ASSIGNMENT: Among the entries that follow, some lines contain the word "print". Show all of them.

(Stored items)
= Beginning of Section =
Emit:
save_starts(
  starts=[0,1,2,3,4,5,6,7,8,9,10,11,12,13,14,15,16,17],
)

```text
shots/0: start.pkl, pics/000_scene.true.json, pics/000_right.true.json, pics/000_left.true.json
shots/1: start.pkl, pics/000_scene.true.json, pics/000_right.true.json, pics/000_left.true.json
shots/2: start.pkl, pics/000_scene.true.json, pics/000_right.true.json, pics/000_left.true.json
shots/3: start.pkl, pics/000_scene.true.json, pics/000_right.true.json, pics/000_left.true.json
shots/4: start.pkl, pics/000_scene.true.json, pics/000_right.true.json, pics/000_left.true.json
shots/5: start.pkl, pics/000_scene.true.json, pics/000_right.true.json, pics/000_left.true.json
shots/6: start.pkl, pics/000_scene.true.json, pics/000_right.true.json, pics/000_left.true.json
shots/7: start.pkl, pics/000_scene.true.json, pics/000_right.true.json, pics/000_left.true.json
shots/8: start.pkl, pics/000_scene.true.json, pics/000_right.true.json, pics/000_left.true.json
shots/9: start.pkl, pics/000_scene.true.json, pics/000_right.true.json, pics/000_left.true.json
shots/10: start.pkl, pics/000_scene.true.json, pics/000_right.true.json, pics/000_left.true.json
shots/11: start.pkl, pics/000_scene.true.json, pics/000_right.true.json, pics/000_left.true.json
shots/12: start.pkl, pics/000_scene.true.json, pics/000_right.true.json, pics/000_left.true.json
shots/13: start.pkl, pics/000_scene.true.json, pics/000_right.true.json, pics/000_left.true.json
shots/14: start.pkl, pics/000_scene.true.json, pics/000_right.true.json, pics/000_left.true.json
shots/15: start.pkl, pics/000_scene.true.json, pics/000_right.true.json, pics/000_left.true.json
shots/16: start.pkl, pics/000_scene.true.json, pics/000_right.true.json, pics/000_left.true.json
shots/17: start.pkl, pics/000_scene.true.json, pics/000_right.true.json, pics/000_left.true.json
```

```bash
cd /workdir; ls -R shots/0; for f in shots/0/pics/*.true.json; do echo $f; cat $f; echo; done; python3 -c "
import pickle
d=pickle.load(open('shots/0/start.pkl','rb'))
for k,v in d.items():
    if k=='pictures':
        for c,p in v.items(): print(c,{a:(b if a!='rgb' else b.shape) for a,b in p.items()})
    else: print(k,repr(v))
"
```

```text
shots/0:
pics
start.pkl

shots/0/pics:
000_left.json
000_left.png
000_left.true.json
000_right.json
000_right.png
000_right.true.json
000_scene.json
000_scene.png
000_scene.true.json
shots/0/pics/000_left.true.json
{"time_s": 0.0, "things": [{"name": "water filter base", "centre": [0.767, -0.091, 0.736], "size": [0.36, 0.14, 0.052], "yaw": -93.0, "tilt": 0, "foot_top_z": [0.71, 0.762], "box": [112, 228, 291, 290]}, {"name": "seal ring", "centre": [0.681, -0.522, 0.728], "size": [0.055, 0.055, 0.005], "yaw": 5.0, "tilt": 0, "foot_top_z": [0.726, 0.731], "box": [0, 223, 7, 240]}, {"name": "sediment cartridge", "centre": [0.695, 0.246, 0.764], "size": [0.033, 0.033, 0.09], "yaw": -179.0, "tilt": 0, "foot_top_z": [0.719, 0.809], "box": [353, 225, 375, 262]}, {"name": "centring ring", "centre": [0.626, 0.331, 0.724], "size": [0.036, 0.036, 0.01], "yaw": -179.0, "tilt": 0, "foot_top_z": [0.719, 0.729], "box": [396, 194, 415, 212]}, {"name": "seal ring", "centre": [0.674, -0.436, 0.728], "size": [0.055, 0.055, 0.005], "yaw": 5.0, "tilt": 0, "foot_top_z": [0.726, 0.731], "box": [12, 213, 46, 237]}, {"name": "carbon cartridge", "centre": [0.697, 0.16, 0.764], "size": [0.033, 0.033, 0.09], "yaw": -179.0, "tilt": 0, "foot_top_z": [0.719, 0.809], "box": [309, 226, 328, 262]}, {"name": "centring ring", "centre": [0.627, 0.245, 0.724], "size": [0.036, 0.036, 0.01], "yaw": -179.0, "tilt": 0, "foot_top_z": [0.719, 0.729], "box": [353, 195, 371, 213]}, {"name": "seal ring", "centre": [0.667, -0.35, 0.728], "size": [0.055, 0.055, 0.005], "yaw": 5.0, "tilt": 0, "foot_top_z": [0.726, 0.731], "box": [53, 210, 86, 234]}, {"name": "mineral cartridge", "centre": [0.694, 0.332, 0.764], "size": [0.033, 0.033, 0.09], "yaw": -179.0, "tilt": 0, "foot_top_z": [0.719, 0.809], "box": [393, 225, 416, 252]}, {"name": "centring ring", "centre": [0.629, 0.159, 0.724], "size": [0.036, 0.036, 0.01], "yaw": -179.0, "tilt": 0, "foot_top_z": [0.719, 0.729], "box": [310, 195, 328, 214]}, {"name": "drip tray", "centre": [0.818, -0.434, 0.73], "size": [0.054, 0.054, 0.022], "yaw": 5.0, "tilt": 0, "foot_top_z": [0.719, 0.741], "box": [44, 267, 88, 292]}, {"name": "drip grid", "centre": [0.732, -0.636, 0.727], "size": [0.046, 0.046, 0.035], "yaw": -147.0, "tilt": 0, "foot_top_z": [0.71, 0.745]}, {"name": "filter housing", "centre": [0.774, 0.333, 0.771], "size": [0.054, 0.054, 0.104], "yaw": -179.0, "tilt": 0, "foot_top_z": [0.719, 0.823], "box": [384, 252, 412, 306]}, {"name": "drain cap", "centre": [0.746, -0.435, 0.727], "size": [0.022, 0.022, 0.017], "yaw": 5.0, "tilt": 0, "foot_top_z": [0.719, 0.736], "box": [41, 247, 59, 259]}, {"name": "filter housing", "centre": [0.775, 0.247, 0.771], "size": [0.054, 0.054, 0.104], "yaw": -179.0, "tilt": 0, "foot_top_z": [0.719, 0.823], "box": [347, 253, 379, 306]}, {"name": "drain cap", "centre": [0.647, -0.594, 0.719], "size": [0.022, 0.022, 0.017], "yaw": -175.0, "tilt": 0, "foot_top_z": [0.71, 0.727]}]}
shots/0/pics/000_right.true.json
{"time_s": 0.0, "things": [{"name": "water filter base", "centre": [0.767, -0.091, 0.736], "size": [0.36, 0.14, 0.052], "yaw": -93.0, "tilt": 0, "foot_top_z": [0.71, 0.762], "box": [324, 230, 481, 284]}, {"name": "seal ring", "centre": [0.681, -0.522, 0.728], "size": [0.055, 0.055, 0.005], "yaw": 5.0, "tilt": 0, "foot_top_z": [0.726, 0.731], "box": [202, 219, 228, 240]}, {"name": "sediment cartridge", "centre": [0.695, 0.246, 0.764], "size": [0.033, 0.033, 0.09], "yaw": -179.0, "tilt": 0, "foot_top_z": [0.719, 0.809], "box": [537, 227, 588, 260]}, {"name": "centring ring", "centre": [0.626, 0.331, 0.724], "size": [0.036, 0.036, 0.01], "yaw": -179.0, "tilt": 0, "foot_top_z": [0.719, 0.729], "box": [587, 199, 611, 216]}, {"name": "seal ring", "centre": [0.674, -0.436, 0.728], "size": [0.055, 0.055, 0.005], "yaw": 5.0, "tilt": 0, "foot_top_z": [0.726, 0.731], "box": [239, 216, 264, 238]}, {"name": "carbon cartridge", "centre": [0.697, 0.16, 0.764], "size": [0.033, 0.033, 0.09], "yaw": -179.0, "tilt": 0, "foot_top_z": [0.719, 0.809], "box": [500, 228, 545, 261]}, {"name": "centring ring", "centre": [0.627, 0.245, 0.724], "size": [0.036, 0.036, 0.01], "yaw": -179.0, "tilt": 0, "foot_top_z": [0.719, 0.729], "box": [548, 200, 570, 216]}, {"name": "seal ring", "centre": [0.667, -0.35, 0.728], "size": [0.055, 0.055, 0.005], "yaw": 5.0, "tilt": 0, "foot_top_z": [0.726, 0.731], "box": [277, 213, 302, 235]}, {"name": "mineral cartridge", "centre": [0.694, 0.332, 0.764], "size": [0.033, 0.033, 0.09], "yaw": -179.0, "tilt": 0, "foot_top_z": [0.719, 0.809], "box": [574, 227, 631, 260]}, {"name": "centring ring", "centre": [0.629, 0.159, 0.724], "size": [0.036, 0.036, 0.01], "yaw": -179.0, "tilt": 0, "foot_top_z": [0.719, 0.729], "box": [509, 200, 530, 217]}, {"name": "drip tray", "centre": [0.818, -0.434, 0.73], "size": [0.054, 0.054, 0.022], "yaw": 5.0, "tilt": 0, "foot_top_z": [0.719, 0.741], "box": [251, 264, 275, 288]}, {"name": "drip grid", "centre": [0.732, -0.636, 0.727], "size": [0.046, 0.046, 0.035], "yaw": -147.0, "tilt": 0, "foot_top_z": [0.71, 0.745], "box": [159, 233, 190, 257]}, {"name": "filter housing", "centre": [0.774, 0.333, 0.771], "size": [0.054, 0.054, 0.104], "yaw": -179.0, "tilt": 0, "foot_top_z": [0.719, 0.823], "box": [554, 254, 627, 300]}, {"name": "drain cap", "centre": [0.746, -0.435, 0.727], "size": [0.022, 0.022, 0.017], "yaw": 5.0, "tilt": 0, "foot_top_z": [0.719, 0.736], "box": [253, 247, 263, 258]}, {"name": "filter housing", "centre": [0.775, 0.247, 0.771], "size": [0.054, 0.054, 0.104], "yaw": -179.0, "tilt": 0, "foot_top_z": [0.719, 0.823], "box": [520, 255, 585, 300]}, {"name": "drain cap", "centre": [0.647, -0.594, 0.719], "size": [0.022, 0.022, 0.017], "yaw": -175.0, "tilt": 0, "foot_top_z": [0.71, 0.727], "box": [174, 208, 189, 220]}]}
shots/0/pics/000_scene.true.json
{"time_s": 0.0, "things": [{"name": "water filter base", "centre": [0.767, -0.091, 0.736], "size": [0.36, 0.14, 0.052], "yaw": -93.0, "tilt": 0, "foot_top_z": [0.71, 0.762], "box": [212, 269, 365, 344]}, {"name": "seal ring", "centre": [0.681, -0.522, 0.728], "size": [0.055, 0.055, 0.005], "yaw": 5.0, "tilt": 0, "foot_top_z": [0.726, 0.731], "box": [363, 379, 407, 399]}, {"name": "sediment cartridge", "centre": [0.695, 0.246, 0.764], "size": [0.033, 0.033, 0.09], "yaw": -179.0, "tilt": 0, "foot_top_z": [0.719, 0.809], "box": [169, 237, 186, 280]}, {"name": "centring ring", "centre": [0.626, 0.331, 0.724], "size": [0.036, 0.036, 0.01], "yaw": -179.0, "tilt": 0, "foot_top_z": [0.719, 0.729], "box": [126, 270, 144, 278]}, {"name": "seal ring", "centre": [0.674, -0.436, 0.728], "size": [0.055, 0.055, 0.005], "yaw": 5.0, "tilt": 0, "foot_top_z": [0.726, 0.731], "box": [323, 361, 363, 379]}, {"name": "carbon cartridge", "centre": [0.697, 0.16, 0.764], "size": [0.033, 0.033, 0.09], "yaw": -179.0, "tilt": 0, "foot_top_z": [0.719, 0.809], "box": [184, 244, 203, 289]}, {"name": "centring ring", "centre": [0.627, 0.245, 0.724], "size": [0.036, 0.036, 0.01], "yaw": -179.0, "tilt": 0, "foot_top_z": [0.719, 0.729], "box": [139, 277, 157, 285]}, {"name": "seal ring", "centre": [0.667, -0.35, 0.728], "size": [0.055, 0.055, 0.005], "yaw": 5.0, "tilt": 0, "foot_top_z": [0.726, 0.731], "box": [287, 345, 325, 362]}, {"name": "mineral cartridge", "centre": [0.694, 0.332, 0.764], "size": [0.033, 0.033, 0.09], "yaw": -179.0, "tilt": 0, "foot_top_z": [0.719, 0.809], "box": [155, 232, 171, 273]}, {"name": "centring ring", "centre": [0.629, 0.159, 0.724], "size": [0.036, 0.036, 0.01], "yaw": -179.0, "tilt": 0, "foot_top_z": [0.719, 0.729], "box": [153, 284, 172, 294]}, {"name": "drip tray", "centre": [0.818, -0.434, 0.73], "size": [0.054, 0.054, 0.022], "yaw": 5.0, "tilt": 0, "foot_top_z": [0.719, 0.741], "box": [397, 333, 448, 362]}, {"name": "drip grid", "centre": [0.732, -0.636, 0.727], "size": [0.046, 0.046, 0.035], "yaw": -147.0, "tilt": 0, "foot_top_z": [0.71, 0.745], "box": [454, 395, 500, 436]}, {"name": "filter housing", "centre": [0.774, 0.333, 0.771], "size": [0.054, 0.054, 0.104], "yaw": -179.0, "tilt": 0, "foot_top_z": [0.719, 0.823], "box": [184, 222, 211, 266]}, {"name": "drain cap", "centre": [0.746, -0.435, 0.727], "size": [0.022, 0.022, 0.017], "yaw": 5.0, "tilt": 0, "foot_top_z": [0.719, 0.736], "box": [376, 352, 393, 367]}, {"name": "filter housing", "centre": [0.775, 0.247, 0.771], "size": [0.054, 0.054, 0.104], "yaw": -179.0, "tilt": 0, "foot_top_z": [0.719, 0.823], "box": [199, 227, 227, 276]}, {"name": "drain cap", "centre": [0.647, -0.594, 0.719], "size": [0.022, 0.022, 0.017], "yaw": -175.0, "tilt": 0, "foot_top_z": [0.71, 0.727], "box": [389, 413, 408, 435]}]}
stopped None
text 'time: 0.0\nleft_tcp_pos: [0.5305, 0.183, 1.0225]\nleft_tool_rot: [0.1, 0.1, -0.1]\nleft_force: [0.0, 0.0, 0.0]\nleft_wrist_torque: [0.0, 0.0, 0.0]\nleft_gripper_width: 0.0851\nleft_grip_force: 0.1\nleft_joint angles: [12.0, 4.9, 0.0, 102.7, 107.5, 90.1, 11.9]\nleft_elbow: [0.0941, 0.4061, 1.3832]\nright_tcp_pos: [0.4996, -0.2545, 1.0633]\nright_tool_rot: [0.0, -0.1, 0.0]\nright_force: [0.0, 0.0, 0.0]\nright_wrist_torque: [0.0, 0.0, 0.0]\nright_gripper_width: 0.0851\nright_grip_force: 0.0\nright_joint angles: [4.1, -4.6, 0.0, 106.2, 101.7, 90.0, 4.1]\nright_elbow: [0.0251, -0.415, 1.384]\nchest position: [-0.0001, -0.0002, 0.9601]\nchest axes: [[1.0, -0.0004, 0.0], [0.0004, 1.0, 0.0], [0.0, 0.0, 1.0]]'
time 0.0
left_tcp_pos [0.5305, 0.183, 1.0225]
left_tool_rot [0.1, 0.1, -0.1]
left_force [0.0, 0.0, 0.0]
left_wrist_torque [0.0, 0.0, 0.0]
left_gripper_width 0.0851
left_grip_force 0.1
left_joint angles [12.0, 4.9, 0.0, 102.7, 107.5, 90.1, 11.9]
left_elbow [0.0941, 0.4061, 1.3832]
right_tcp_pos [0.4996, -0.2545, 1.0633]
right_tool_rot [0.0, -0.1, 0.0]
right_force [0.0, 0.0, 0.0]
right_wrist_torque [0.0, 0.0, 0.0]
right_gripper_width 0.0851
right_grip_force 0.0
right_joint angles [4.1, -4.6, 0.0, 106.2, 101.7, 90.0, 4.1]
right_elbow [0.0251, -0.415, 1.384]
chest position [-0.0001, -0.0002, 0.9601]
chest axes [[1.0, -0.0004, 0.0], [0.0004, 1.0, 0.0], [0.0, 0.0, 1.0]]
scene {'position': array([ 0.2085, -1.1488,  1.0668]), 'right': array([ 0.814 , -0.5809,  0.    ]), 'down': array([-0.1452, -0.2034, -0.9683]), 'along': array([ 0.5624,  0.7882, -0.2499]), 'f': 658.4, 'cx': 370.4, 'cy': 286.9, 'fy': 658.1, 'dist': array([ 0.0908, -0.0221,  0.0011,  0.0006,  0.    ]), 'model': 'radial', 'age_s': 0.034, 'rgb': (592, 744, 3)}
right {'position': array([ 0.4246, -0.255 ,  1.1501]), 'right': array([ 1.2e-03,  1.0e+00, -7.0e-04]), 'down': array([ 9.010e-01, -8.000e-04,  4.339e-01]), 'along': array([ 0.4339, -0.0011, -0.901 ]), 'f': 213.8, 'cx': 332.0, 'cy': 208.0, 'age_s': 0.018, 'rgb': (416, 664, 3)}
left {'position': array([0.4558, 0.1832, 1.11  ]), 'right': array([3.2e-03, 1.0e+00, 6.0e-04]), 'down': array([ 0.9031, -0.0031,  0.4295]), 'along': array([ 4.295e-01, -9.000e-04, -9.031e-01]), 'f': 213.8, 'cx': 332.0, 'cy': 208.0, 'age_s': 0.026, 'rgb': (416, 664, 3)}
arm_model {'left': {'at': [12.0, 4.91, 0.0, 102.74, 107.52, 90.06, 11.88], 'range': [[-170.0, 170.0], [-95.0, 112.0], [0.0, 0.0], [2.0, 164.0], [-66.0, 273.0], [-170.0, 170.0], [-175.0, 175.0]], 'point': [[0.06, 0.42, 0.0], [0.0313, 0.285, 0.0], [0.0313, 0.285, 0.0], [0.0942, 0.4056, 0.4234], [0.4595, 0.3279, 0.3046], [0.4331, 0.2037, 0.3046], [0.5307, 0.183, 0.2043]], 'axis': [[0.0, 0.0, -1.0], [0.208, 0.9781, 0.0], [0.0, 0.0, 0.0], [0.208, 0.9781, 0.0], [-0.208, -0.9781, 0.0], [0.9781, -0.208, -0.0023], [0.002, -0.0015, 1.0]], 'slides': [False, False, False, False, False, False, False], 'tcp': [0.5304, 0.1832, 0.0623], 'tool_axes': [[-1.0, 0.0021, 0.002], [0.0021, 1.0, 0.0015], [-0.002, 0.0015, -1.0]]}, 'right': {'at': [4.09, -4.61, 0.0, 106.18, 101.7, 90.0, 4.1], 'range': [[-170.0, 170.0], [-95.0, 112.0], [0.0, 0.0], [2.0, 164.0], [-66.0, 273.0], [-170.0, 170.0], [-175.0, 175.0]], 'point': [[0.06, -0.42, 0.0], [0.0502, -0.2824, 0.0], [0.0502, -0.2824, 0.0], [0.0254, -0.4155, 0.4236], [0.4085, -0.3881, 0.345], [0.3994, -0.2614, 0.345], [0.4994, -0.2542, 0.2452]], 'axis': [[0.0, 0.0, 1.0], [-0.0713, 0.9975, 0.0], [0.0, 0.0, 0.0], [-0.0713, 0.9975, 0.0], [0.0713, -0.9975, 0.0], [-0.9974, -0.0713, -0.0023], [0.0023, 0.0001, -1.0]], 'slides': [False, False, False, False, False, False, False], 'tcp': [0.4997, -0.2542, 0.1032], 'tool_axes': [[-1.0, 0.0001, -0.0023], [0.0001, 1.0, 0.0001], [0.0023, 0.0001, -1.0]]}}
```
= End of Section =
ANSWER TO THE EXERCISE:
        for c,p in v.items(): print(c,{a:(b if a!='rgb' else b.shape) for a,b in p.items()})
    else: print(k,repr(v))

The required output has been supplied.